He thought about their house again.

They had a large kitchen with a counter in the middle. He used to sit there at night, trying to get his head around a case that was keeping him awake. Sometimes Sandra would join him.

He saw her again now, dressed in a T-shirt and slippers, hair pillow-frazzled, a glass of water in one hand, Charlie's headshot in another.

"I think you should take this case, Max," she said, looking across at him, her eyes all puffed up with broken sleep.

"Why?" he heard himself ask.

"Because you got no choice, baby," she said. "It's that or you know what."

He woke up with a start, fully dressed on the bed, staring at the blank ceiling, his mouth dry and tasting of rotted beef.

The room stank of stale reefer, taking him right back to his cell after Velasquez had taken a nightcap hit before saying his prayers in Latin.

Max stood up and staggered over to the desk, twenty jackhammers busting out of his cranium. He was still mildly stoned. He opened the window and the freezing-cold air tore into the room. He took a few deep breaths. The fog in his head retreated.

He decided to take a shower and change his clothes.

* * *

"Mr. Carver? It's Max Mingus."

It was nine a.m. He'd gone to a diner and eaten a big breakfast—four-egg omelet, four pieces of toast, orange juice, and two pots of coffee. He'd thought things through one more time, the pros and cons, the risk factor, the money. Then he'd found a phone booth.

Carver sounded slightly out of breath when he answered, as if he was cooling down from a morning run.

"I'll find your son," Max said.

"That's great news!" Carver almost shouted.

"I'll need the terms and conditions in writing."

"Of course," Carver said. "Come by the club in two hours. I'll have a contract ready."

"OK."

"When will you be able to start?"

"Assuming I can get a flight, I'll be in Haiti on Tuesday."

Chapter 2

BACK IN MIAMI, Max took a cab from the airport to his house. He asked the driver to take the longer way around, down Le Jeune Road, so he could check out Little Havana and Coral Gables to get a feel for how far his hometown had come in seven years, check the pulse beating between the poles, from barrio to billionaires' row.

Max's father-in-law had been looking after the house.
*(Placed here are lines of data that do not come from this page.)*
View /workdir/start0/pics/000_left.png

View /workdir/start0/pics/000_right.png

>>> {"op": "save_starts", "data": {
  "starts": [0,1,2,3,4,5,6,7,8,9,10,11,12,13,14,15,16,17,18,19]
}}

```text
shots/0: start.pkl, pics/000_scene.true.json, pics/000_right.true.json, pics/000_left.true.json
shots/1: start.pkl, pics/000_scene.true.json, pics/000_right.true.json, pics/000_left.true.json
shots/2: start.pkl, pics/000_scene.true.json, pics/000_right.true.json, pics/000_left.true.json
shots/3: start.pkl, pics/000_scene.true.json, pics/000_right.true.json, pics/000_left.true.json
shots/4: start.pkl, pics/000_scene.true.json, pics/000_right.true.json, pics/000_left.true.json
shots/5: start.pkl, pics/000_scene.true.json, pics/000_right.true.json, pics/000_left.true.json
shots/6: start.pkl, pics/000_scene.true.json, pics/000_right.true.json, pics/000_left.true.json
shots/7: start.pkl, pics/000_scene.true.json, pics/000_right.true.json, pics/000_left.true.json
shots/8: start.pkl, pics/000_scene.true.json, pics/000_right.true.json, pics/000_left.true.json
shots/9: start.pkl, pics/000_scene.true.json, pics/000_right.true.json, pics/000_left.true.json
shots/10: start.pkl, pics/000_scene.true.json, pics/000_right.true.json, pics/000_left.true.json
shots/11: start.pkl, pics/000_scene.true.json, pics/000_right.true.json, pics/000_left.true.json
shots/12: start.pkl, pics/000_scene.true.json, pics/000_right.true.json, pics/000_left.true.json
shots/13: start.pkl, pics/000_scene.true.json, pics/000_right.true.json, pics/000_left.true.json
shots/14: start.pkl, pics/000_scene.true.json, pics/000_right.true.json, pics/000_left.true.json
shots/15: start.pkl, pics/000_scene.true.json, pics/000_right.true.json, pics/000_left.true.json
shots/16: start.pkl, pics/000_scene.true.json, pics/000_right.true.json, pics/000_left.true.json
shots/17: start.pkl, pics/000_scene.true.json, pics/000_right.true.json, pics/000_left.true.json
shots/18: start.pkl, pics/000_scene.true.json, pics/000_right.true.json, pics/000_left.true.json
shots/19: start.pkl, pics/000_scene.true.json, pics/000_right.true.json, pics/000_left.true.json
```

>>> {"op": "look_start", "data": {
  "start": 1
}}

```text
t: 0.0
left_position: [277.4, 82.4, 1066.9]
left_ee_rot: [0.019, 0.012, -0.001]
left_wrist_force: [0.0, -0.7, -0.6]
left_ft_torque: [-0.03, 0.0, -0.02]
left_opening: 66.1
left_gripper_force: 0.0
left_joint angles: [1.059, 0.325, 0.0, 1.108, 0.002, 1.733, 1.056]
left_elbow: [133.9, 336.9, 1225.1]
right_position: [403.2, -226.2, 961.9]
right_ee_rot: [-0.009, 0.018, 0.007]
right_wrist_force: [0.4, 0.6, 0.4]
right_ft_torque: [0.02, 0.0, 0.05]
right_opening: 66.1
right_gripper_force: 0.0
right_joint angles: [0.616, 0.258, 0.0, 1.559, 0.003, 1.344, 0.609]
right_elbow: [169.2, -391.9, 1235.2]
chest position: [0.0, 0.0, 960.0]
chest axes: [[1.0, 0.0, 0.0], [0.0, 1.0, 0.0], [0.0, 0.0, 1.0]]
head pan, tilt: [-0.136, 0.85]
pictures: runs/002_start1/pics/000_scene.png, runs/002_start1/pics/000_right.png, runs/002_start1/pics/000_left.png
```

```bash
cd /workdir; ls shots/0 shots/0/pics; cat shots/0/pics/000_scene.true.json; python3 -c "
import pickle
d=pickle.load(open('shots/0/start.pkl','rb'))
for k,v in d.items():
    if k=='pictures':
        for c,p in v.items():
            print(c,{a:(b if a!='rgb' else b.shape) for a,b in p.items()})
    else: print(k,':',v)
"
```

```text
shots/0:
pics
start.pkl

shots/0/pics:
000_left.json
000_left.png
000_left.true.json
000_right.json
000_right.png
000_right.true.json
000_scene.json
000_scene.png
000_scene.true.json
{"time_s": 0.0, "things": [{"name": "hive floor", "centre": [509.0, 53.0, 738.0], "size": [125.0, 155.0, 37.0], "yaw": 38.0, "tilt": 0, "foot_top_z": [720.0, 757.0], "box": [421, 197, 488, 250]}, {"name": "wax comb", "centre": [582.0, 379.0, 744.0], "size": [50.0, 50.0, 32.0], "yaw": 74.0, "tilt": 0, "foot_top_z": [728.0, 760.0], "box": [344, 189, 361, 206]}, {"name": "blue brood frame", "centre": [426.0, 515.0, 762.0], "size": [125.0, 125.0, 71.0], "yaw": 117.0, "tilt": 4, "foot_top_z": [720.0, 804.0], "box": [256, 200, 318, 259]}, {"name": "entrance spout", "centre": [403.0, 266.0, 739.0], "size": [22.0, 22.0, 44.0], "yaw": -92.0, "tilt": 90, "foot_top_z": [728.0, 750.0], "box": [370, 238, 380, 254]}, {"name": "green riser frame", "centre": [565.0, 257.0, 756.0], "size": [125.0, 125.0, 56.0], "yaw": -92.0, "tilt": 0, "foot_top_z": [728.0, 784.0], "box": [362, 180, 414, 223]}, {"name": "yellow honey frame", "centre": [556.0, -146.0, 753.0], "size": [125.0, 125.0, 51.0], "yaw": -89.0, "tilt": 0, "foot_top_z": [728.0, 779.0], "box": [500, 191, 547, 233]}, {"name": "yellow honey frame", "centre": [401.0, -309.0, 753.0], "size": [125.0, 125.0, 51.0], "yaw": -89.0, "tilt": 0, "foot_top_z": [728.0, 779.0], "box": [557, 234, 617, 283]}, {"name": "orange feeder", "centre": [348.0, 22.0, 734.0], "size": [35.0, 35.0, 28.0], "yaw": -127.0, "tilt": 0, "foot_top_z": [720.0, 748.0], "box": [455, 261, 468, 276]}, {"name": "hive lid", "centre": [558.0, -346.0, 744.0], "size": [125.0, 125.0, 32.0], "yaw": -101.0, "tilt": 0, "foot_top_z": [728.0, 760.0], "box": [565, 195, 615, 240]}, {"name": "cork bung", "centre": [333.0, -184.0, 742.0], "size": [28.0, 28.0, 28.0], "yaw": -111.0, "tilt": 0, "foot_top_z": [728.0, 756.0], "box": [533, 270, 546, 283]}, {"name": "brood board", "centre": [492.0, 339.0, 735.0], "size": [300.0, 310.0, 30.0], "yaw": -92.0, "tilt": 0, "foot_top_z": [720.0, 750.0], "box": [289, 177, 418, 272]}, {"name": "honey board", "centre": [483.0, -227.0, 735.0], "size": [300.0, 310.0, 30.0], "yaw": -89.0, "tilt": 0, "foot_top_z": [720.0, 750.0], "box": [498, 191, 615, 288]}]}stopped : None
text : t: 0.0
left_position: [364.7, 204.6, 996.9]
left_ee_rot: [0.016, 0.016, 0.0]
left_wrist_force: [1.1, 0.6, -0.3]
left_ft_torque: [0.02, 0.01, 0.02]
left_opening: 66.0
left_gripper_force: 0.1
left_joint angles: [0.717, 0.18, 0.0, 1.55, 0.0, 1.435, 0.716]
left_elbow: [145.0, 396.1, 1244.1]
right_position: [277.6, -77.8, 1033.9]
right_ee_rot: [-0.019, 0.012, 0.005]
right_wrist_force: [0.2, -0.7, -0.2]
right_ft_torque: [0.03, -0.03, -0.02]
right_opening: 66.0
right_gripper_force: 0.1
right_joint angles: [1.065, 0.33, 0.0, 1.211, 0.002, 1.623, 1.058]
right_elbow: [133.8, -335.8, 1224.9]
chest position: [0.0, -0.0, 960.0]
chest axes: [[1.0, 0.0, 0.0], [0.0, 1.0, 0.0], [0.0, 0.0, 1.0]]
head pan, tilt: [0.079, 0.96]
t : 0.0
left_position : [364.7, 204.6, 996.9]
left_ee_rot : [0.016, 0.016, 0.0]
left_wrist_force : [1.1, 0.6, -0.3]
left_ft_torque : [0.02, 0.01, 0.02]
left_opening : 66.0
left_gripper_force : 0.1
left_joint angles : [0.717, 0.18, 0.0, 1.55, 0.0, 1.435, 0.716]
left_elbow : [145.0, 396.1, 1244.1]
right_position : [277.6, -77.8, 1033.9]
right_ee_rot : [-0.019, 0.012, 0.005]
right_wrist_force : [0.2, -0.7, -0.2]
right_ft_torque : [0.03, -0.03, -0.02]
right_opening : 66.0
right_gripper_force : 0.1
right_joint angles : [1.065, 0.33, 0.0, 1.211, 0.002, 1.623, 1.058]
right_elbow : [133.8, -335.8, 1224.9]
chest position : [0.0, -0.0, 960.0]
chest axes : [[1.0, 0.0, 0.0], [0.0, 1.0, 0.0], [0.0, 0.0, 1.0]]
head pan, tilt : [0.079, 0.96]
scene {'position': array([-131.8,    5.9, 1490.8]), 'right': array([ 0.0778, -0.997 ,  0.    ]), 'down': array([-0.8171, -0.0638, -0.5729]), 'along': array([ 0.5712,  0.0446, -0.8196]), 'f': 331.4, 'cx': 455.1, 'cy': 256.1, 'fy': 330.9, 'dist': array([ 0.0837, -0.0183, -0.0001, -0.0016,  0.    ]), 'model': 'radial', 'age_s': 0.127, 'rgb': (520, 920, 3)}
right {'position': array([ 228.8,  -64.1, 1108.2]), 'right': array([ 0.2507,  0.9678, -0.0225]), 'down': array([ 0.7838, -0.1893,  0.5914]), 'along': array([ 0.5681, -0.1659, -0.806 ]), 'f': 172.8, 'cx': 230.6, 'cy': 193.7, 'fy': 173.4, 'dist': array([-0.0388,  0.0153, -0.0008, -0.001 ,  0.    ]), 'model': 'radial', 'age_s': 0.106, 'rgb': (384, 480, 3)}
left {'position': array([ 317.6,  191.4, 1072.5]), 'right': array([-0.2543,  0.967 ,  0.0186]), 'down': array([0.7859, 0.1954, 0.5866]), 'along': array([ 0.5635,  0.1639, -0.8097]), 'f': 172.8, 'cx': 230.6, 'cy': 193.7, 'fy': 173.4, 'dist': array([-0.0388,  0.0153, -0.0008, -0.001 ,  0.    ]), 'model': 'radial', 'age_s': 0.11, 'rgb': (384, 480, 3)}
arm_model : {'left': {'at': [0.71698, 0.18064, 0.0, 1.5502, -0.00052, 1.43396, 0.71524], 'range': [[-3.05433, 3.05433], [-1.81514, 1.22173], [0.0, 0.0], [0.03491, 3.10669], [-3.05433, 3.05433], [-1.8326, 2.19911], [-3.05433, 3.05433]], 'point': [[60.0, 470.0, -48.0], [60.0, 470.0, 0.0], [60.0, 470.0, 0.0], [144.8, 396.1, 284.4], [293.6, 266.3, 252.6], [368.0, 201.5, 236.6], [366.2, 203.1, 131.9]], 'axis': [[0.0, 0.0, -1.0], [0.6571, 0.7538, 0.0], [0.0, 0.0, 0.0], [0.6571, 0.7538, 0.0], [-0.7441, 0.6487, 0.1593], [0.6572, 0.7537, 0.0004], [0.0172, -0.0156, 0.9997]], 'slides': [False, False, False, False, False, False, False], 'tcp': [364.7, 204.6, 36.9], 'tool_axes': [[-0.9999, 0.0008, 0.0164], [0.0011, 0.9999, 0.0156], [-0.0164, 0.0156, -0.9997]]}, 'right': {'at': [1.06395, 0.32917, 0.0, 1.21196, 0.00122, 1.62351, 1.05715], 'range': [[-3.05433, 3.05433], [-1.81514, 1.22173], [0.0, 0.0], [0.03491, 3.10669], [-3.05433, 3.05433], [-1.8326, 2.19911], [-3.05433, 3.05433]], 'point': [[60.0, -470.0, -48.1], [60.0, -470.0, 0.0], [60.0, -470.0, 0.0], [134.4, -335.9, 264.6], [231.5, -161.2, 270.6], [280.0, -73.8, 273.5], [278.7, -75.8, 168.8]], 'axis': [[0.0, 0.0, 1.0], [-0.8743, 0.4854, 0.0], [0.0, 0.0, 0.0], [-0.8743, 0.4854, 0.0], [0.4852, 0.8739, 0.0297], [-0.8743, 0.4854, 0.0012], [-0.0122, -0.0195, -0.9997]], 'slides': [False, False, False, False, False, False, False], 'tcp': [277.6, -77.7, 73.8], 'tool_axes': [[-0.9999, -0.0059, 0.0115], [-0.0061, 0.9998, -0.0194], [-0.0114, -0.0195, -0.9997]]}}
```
He'd picked up the bills. Max owed him $3,000, but that wasn't a problem, because Carver had given him a $25,000 cash advance in New York when he'd signed the contract. He'd played dumb and brought Dave Torres with him to read through it and witness it. It had been funny watching Torres and Carver pretend they'd never met. Lawyers are great actors, second only in talent to their guilty clients.

Max stared out of the passenger window but not much was getting through. Miami: Seven Years Later was passing him by in a glistening blur of cars, more cars, palm trees, and blue sky. It had been raining when the plane touched down, one of those almighty Sunshine State soakings where the raindrops hit the ground so hard they bounce. The downpour had stopped a few minutes before he'd walked out of the airport. He couldn't focus on the outside when there was so much going on within. He was thinking about returning to his old home. He hoped his in-laws hadn't decided to spring a surprise welcome-back party on him. They were good-hearted, always well-intentioned people, and it was just the sort of good-hearted, well-intentioned shit they'd pull.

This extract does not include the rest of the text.